Das Historische Museum hat einen wertvollen Denkmälern aus der prähistorischen, antiken und mittelalterlichen Epochen, darunter eine einzigartige Exponate aus der römischen Zeit und die Säule von Khan Omurtag. Das Ethnografische Museum stellt die Kultur der Süddobrudsha aus dem V und ղ Jh. dar.

Festung "Medschidi Tabia" liegt südlich von Silistra und wird am besten durch die türkische Festung erhalten, die eine wichtige Rolle im russisch-türkischen Kriegen des XIX Jahrhunderts. Das System der Festung wurde von den Helmuth von Moltke hat, besuchte die Stadt im Jahre 1837. Die Burg wurde während der 1841-1853 erbaut. Im Jahre 1847 wurde er vom Sultan Abdul Medschid besucht und ist nach ihm benannt.

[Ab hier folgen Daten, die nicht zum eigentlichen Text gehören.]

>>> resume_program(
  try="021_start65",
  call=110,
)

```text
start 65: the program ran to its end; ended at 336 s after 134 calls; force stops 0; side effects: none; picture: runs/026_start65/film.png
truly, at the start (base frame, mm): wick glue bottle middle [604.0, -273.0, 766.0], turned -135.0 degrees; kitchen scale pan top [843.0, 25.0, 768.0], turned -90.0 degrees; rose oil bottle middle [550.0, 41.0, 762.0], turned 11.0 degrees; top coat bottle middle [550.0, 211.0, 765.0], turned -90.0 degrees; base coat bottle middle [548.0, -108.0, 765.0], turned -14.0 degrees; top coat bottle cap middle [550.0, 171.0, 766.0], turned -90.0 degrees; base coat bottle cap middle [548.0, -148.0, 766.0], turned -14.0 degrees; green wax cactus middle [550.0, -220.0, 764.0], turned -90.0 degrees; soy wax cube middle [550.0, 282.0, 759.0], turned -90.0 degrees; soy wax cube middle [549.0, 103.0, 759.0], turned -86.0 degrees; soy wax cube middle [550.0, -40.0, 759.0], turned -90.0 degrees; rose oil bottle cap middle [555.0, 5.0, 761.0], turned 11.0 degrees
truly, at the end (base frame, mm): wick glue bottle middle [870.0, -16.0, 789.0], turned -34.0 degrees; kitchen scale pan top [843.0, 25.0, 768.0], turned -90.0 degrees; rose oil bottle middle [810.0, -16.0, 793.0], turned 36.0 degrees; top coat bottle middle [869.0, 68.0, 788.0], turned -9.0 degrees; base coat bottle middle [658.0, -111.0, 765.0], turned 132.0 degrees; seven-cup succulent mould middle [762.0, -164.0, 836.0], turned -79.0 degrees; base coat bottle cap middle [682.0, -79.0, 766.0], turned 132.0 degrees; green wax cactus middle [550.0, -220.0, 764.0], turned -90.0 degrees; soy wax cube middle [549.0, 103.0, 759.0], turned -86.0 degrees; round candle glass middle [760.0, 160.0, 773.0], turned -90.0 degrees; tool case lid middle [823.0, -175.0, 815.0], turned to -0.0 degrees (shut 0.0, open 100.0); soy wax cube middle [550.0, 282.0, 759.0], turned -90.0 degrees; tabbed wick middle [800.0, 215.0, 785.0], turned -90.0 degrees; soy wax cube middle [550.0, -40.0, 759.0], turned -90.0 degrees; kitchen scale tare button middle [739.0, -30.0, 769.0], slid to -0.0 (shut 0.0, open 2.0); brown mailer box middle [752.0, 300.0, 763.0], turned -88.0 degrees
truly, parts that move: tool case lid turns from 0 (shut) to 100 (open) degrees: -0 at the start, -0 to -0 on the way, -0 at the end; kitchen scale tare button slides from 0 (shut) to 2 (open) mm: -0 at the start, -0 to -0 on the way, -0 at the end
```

Mit der Schlacht und Belagerung der Festung im Jahre 1853 während des Krim-Krieges.

Der See "Srebarna" (Silberner See) liegt an der Donau, 16 km westlich von Silistra. Er ist eine "Haupthaltestelle" vom Migrationsweg der Zugvögel "Via Pontica" zwischen Nordeuropa und Zentralafrika. Im 1948 wurde Srebarna zum Naturreservat erklärt. Der See ist zwischen 1 und 3 Metern tief und mit Schilfrohr bewachsen. Viele Pflanzen und Tiere sind Seltenheit für Europa. Paradiesbedingungen stehen den Vögeln zur Verfügung.

Hier nisten über 180 Vogelarten, einige davon sind global bedroht. Beim Reservat gibt es ein Museum und eine Öko-Station. Srebarna wurde zum Feuchtgebiet von internationaler Bedeutung erklärt. Im Jahre 1977 wurde das Gebiet in die Liste der UNESCO als Biosphärenreservat und Welterbe aufgenommen.

Tutrakan (12 000 Einwohner) liegt auf einem steilen Hügel über der Donau, ein wichtiger Hafen, 60 km von Russe. Dann habe ich c. Es ist wichtig, römischen Festung Transmariska, Bulgaren nannten es Tutrakan, fiel unter türkischer Herrschaft im Jahre 1388 nach einer langen Belagerung. Kirche St. Nicholas (1865) war ein außergewöhnlicher Architektur, die schöne Schnitzereien der königlichen Türen, Ikonostase und die Fresken von Meistern der Trjavna.

Während seiner tausendjährigen Bestehens ist Tutrakan Zusammenhang mit dem Fischfang, Stricken von Fischernetzen und Skipper Workshops. Zu Beginn des XX Jahrhunderts Tutrakan hat mehr als 5000 Fischer. Fischerdorf ist in ihrer authentischen Form bewahrt, mit Fischernetzen, Kapitäne Werkstätten und Häusern. Das einzige, entlang der Donau Ethnographische Museum "Donau-Angeln und Boot-Bau" wurde 1974 eröffnet.

"Soldaten Grab Beinhaus" ist ein Denkmal starb während der großen Schlacht um die Festung Tutrakan (1916). In Memorial Knochen von mehr als 8000 Soldaten und Offiziere - Bulgaren, Rumänen, Deutsche.